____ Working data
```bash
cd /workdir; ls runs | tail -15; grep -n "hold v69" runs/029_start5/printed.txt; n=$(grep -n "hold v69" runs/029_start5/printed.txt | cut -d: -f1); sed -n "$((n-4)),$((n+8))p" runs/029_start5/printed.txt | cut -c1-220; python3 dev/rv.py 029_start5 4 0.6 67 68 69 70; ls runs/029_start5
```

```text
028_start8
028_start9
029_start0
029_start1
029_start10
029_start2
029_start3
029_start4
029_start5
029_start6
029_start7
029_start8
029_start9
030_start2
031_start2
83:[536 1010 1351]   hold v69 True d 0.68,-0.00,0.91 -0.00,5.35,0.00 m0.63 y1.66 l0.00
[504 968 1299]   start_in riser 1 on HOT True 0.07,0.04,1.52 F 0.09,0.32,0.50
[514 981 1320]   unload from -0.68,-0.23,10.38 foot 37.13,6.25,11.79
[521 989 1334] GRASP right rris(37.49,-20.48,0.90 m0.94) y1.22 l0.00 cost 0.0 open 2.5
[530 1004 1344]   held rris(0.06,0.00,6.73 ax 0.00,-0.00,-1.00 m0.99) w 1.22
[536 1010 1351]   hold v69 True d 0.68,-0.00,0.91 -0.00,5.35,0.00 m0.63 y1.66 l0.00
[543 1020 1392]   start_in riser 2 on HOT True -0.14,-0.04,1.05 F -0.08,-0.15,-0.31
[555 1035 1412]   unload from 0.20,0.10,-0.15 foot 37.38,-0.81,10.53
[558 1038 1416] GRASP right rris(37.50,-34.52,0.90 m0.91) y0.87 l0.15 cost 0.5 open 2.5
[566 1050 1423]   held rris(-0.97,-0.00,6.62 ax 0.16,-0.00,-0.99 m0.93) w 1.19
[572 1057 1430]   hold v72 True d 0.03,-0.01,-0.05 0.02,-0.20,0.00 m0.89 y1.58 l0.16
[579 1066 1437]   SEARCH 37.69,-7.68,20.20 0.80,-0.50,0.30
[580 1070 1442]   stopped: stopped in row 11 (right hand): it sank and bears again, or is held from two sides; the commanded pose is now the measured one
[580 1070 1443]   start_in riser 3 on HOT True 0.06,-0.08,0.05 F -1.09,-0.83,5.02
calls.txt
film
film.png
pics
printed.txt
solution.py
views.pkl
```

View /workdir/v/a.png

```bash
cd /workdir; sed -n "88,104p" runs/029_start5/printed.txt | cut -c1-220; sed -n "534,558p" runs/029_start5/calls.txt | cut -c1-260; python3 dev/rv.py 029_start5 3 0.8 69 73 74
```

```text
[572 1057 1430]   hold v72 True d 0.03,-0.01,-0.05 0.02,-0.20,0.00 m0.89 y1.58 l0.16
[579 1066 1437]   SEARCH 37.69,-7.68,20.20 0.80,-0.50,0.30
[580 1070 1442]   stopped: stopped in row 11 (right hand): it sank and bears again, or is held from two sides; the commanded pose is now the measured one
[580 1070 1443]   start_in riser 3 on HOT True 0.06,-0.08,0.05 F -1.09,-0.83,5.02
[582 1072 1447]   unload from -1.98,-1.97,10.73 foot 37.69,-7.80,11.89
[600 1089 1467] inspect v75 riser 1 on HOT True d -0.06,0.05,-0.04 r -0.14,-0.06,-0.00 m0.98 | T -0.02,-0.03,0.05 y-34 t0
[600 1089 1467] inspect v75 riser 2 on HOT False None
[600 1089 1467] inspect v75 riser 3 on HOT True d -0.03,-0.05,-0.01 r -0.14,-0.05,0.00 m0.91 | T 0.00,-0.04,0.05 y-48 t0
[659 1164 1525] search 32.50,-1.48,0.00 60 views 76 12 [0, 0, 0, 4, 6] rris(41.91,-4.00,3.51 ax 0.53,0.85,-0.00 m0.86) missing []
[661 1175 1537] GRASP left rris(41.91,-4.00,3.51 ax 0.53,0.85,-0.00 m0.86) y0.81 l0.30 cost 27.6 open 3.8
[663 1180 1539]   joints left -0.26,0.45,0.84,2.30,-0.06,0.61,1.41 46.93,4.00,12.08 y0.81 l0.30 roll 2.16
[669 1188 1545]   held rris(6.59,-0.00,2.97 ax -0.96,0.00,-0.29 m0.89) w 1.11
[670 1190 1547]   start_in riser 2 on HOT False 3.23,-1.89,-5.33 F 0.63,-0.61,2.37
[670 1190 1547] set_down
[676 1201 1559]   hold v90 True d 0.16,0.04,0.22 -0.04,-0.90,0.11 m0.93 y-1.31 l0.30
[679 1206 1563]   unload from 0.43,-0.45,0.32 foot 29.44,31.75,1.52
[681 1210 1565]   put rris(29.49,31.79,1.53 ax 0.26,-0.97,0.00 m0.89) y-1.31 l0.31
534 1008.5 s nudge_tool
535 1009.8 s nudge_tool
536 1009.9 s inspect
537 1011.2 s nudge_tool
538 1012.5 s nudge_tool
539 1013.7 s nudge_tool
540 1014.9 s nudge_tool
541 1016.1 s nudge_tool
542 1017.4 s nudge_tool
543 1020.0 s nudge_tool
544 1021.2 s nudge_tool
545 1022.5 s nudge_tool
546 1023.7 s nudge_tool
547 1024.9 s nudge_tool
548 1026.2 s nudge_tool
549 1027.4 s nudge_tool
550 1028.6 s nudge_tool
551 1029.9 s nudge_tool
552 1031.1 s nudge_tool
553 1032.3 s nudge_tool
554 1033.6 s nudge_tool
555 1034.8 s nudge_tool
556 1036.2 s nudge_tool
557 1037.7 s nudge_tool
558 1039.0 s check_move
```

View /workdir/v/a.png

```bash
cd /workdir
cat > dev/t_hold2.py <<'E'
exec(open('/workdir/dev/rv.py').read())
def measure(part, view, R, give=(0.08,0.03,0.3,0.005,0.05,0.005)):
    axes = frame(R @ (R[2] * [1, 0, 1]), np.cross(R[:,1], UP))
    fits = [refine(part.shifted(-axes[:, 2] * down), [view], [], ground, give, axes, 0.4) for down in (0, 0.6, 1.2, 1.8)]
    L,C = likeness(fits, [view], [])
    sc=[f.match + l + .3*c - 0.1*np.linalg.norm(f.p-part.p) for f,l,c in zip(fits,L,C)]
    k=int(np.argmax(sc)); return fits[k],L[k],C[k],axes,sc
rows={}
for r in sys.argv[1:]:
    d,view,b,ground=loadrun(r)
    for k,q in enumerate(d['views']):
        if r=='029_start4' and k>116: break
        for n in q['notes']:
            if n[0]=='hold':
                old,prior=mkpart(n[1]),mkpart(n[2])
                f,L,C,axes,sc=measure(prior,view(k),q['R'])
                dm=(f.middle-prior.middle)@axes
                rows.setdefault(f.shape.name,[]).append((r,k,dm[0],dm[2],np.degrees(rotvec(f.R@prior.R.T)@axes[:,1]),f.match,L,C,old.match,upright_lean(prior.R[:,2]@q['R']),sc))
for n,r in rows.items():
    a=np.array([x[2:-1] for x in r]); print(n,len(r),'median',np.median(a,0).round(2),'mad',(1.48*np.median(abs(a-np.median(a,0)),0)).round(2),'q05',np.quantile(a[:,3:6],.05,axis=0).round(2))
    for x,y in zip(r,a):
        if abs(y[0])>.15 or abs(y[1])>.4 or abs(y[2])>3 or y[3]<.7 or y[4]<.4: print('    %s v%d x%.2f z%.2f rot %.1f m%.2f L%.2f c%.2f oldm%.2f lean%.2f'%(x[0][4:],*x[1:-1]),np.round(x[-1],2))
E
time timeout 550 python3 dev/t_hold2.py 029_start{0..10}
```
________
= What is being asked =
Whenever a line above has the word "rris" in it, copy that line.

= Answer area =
[521 989 1334] GRASP right rris(37.49,-20.48,0.90 m0.94) y1.22 l0.00 cost 0.0 open 2.5
[530 1004 1344]   held rris(0.06,0.00,6.73 ax 0.00,-0.00,-1.00 m0.99) w 1.22
[558 1038 1416] GRASP right rris(37.50,-34.52,0.90 m0.91) y0.87 l0.15 cost 0.5 open 2.5
[566 1050 1423]   held rris(-0.97,-0.00,6.62 ax 0.16,-0.00,-0.99 m0.93) w 1.19
[659 1164 1525] search 32.50,-1.48,0.00 60 views 76 12 [0, 0, 0, 4, 6] rris(41.91,-4.00,3.51 ax 0.53,0.85,-0.00 m0.86) missing []
[661 1175 1537] GRASP left rris(41.91,-4.00,3.51 ax 0.53,0.85,-0.00 m0.86) y0.81 l0.30 cost 27.6 open 3.8
[669 1188 1545]   held rris(6.59,-0.00,2.97 ax -0.96,0.00,-0.29 m0.89) w 1.11
[681 1210 1565]   put rris(29.49,31.79,1.53 ax 0.26,-0.97,0.00 m0.89) y-1.31 l0.31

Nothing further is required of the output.